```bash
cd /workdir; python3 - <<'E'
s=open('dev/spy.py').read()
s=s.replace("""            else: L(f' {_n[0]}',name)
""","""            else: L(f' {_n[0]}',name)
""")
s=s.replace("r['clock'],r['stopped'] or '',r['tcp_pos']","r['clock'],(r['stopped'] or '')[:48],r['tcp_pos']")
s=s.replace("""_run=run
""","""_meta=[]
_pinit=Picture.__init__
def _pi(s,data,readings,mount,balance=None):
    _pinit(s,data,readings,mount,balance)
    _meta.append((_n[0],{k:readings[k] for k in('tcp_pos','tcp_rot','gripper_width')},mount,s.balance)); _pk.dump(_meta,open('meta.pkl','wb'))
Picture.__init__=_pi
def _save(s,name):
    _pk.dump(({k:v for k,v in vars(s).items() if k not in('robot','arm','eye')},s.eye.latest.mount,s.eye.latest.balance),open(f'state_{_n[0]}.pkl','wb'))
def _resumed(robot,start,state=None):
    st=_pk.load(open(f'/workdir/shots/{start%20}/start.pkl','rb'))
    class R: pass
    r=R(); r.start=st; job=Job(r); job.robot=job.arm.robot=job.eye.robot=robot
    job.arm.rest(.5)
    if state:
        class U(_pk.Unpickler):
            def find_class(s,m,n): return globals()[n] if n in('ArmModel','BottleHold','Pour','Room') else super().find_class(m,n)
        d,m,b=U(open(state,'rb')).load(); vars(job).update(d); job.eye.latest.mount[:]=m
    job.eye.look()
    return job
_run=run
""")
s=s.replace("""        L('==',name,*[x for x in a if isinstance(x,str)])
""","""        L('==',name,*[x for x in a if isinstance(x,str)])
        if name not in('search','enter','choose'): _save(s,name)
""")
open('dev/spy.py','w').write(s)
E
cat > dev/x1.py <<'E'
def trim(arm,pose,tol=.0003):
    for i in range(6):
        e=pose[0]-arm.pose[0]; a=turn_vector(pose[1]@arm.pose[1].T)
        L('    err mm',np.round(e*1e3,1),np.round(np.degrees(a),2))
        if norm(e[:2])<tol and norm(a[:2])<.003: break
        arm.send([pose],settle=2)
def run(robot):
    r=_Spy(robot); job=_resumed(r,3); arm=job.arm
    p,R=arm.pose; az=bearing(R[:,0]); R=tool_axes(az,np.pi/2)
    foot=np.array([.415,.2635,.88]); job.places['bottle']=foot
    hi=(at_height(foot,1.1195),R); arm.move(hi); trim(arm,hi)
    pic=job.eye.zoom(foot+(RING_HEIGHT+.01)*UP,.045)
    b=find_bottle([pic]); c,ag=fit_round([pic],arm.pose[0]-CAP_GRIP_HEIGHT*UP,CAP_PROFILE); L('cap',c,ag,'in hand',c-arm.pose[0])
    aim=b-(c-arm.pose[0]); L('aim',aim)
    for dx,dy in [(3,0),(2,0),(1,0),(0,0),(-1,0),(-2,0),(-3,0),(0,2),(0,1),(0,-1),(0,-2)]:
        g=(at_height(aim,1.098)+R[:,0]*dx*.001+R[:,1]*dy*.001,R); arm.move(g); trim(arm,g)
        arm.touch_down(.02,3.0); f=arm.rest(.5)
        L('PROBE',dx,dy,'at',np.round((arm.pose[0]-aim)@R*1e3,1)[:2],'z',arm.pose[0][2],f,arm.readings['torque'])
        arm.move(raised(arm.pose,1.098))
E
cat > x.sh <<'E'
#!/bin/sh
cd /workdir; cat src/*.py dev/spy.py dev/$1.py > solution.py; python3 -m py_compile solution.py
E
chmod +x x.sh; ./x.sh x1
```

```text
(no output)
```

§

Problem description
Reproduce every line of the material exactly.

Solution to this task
```bash
cd /workdir; python3 - <<'E'
s=open('dev/spy.py').read()
s=s.replace("""            else: L(f' {_n[0]}',name)
""","""            else: L(f' {_n[0]}',name)
""")
s=s.replace("r['clock'],r['stopped'] or '',r['tcp_pos']","r['clock'],(r['stopped'] or '')[:48],r['tcp_pos']")
s=s.replace("""_run=run
""","""_meta=[]
_pinit=Picture.__init__
def _pi(s,data,readings,mount,balance=None):
    _pinit(s,data,readings,mount,balance)
    _meta.append((_n[0],{k:readings[k] for k in('tcp_pos','tcp_rot','gripper_width')},mount,s.balance)); _pk.dump(_meta,open('meta.pkl','wb'))
Picture.__init__=_pi
def _save(s,name):
    _pk.dump(({k:v for k,v in vars(s).items() if k not in('robot','arm','eye')},s.eye.latest.mount,s.eye.latest.balance),open(f'state_{_n[0]}.pkl','wb'))
def _resumed(robot,start,state=None):
    st=_pk.load(open(f'/workdir/shots/{start%20}/start.pkl','rb'))
    class R: pass
    r=R(); r.start=st; job=Job(r); job.robot=job.arm.robot=job.eye.robot=robot
    job.arm.rest(.5)
    if state:
        class U(_pk.Unpickler):
            def find_class(s,m,n): return globals()[n] if n in('ArmModel','BottleHold','Pour','Room') else super().find_class(m,n)
        d,m,b=U(open(state,'rb')).load(); vars(job).update(d); job.eye.latest.mount[:]=m
    job.eye.look()
    return job
_run=run
""")
s=s.replace("""        L('==',name,*[x for x in a if isinstance(x,str)])
""","""        L('==',name,*[x for x in a if isinstance(x,str)])
        if name not in('search','enter','choose'): _save(s,name)
""")
open('dev/spy.py','w').write(s)
E
cat > dev/x1.py <<'E'
def trim(arm,pose,tol=.0003):
    for i in range(6):
        e=pose[0]-arm.pose[0]; a=turn_vector(pose[1]@arm.pose[1].T)
        L('    err mm',np.round(e*1e3,1),np.round(np.degrees(a),2))
        if norm(e[:2])<tol and norm(a[:2])<.003: break
        arm.send([pose],settle=2)
def run(robot):
    r=_Spy(robot); job=_resumed(r,3); arm=job.arm
    p,R=arm.pose; az=bearing(R[:,0]); R=tool_axes(az,np.pi/2)
    foot=np.array([.415,.2635,.88]); job.places['bottle']=foot
    hi=(at_height(foot,1.1195),R); arm.move(hi); trim(arm,hi)
    pic=job.eye.zoom(foot+(RING_HEIGHT+.01)*UP,.045)
    b=find_bottle([pic]); c,ag=fit_round([pic],arm.pose[0]-CAP_GRIP_HEIGHT*UP,CAP_PROFILE); L('cap',c,ag,'in hand',c-arm.pose[0])
    aim=b-(c-arm.pose[0]); L('aim',aim)
    for dx,dy in [(3,0),(2,0),(1,0),(0,0),(-1,0),(-2,0),(-3,0),(0,2),(0,1),(0,-1),(0,-2)]:
        g=(at_height(aim,1.098)+R[:,0]*dx*.001+R[:,1]*dy*.001,R); arm.move(g); trim(arm,g)
        arm.touch_down(.02,3.0); f=arm.rest(.5)
        L('PROBE',dx,dy,'at',np.round((arm.pose[0]-aim)@R*1e3,1)[:2],'z',arm.pose[0][2],f,arm.readings['torque'])
        arm.move(raised(arm.pose,1.098))
E
cat > x.sh <<'E'
#!/bin/sh
cd /workdir; cat src/*.py dev/spy.py dev/$1.py > solution.py; python3 -m py_compile solution.py
E
chmod +x x.sh; ./x.sh x1
```

```text
(no output)
```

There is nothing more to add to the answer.